Las consideraciones del dictamen podrían mejorar significativamente la coherencia jurídica, reducir las barreras del mercado único y las cargas administrativas y, lo más importante, mejorar el cumplimiento y aumentar la confianza en las instituciones públicas.

A lo largo de las décadas, se han acumulado leyes que han creado cargas burocráticas no deseadas y han hecho que el sistema sea cada vez más opaco.

Las cifras muestran que la UE genera 18 000 páginas de nueva legislación vinculante cada año. El ciudadano medio dedicaría unas 720 horas al año a leer todos estos textos legales, lo que equivale a dos horas diarias. Solo en 2022, los costes administrativos recurrentes en toda la UE se estimaron en 150 000 millones de euros.

Una revisión general del derecho de la UE debería en los ciudadanos y basarse en datos. Debemos garantizar que las leyes sigan siendo adecuadas para su propósito: para los ciudadanos, las pymes y el medio ambiente.

El CESE recomendó que todos los nuevos actos jurídicos, ya sean a nivel de la UE, nacional, regional o local, incluyan un resumen claro, fácil de entender y conciso de sus requisitos. Estos resúmenes, elaborados por los reguladores para garantizar la precisión y la claridad, también se formatearían para funcionar con herramientas digitales. Esto permitiría la intervención de la inteligencia artificial, detectando solapamientos, incoherencias y lagunas mediante la conexión de normas relacionadas y mostrando cómo interactúan las diferentes normas jurídicas. Debería hacerse lo mismo con la legislación vigente para que sea más accesible al público.

Otra recomendación es crear una plataforma digital unificada e interoperable de la UE para la elaboración de leyes, que centralizaría textos y metadatos, permitiría comprobaciones de coherencia en tiempo real y fomentaría el uso de un lenguaje armonizado.

Al mismo tiempo, el CESE destaca la necesidad de un enfoque centrado en el ser humano en el que las herramientas de IA ayuden a los legisladores en lugar de sustituirlos.

Antes de poner en funcionamiento las herramientas digitales, es necesario realizar una revisión exhaustiva y ofrecer una formación adecuada, y facilitar que las personas puedan ofrecer comentarios o informar sobre problemas. Unas normas más claras también facilitarán a la sociedad civil el seguimiento de cómo los legisladores tienen en cuenta sus comentarios. El CESE considera crucial la transparencia en las consultas públicas, pero también destaca que la alfabetización digital es esencial para una participación significativa.

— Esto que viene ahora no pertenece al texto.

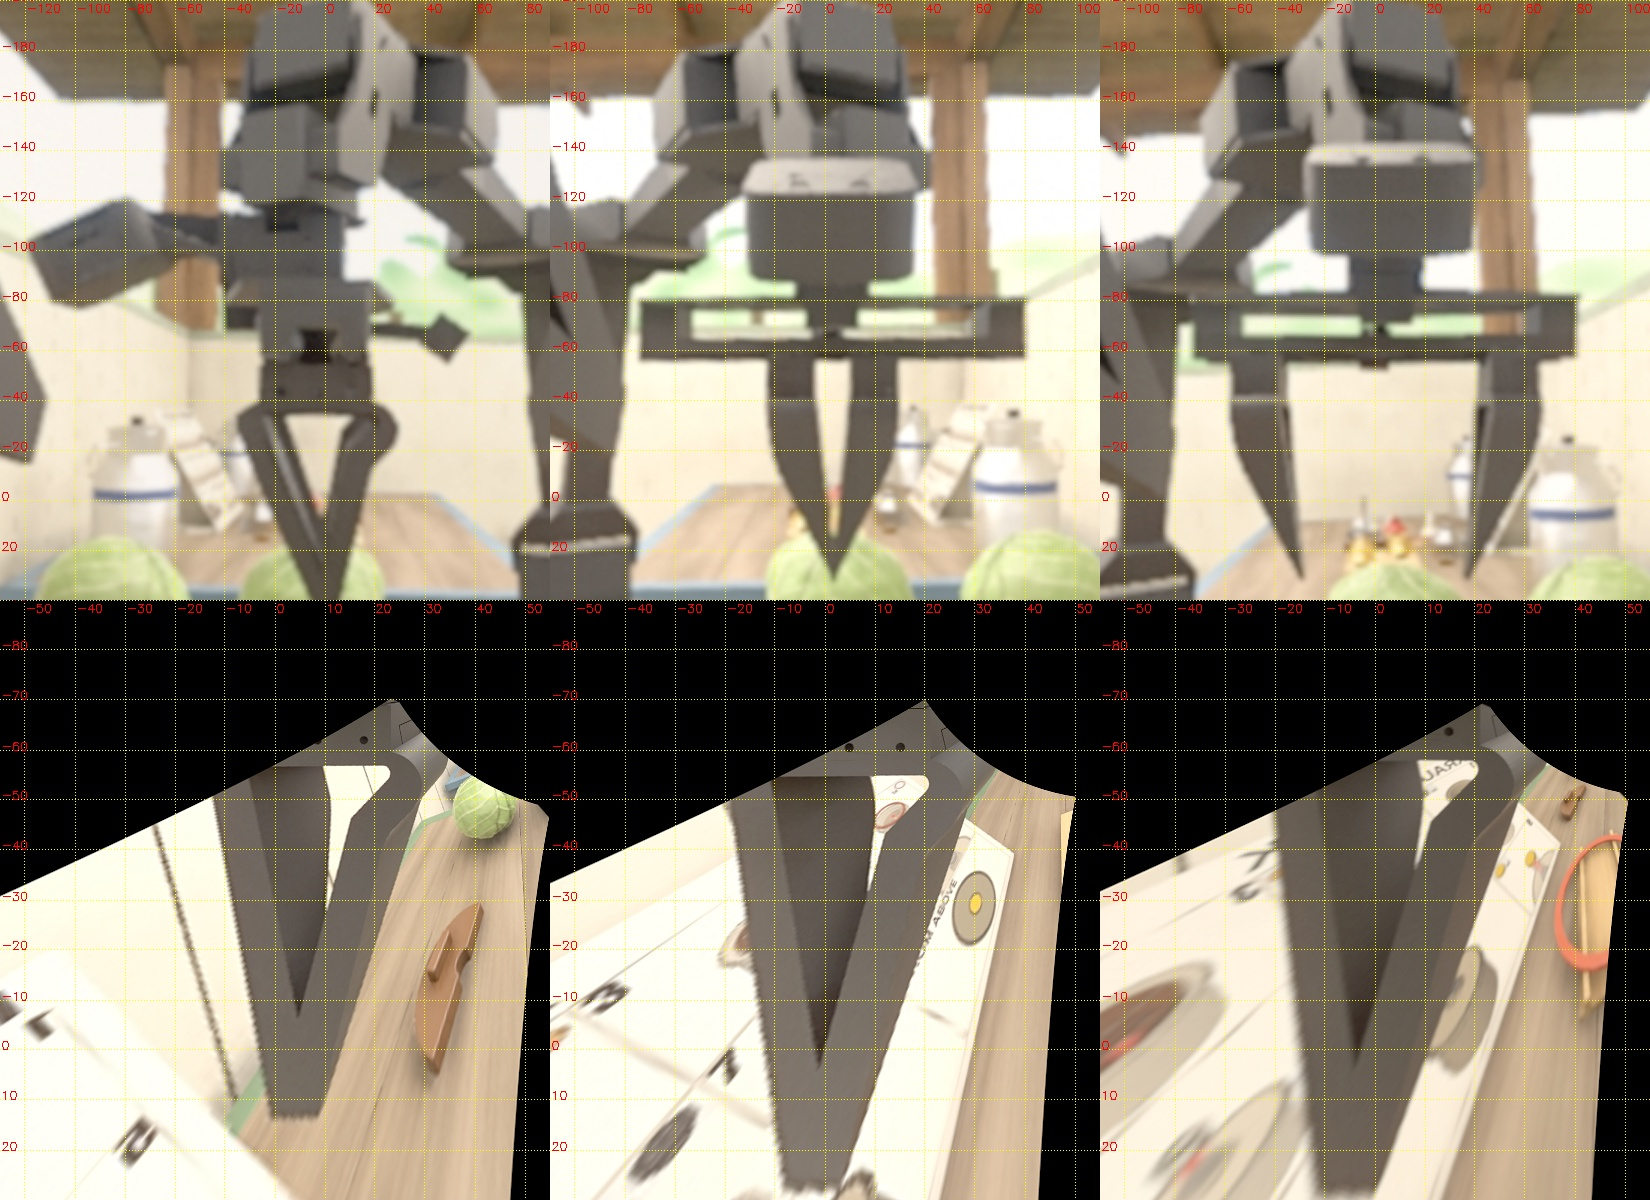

Si bien las herramientas en línea pueden ayudar a recopilar información, el CESE advirtió que nunca deben reemplazar los métodos tradicionales de interacción con los sindicatos, los interlocutores sociales y, especialmente, las comunidades vulnerables.

Los países ya han comenzado a adoptar herramientas digitales innovadoras para la elaboración de leyes. El sector privado ofrece una gran inspiración para las herramientas digitales que ayudan a las empresas a cumplir con la normativa, como el Sistema Electrónico Jurídico Checo.